Bir âyet olarak gece

Murat Kuru*

GÖZÜMÜZÜ HİKMETLE açıp ibretle etrafımıza baktığımızda Rabbimizin nice âyetlerini görürüz. Çiçekler, böcekler, dağlar, denizler, denizde akıp giden gemiler, yağmurlar, bulutlar…

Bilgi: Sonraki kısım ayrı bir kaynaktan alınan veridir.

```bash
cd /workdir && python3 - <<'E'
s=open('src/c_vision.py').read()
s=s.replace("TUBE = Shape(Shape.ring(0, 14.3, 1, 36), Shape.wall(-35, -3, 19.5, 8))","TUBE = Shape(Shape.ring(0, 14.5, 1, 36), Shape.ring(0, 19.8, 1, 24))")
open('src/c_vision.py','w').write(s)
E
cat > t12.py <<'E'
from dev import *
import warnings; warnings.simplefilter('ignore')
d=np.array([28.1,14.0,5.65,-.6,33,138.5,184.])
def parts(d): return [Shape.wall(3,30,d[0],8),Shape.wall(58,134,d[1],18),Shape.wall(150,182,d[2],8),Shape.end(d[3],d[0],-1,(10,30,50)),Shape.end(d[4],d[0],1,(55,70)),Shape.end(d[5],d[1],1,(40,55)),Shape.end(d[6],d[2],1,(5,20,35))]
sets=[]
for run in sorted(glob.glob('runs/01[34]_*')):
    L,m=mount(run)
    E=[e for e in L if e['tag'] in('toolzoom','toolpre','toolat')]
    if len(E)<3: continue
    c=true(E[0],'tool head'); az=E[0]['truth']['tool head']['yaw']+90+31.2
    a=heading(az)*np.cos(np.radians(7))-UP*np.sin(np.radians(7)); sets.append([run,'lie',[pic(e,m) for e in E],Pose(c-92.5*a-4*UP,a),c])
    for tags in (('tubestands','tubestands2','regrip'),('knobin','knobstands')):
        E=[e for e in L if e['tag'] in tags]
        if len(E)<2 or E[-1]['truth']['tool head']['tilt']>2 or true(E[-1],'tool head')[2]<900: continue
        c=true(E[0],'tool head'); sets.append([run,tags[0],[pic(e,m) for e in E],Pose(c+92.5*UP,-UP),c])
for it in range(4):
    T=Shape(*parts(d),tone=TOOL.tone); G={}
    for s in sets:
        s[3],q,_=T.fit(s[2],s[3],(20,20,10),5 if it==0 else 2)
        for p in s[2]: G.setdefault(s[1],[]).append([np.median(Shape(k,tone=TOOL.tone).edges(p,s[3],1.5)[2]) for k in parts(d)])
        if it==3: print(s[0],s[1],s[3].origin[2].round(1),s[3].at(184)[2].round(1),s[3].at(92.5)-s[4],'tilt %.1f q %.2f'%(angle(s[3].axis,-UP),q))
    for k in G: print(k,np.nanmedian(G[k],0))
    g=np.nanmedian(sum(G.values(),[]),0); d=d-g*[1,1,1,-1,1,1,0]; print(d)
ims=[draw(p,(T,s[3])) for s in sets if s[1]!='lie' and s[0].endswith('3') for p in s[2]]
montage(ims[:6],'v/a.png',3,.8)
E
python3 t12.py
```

Gece de bu âyetlerden biridir. Bizatihi Kur’ân “Gece de onlar için bir âyettir” (bkz. Yâsîn sûresi, âyet: 37) buyurur ve bizleri gece üzerine düşünmeye, tefekküre çağırır. Maişet vakti kılınan gündüzün keşmekeş ve koşuşturmacasından sonra ilâhî bir lütuf olarak dinlenme vakti kılınan gece, kendimizi dinleyebileceğimiz bir vakittir de aynı zamanda. Gece nasıl gündüze perde kılındıysa, biz de gecelerimizi günümüzün sahte ışıklarına, parlaklıklarına perde kılabiliriz. Bürünmek, örtünmek biraz da kendi içimize, özümüze, enfüsî âlemimize dönmekse, gecelerimizde Rabbimizin âyetleri üzerine yapacağımız tefekkür ve ibadetlerimiz mülkten melekût, maddeden mânâ alemlerine açılan pencerelerimiz olabilir. Çünkü Kur’ân’ın ifadesi ile “Gece kalkışı, (Kur’ân’ı anlamada kalbe) alabildiğine uygun ve kıraate daha elverişlidir” (bkz. Müzzemmil sûresi). Bir âyet olarak gecenin, gecelerin bizlere söylediği nice ders olsa gerektir.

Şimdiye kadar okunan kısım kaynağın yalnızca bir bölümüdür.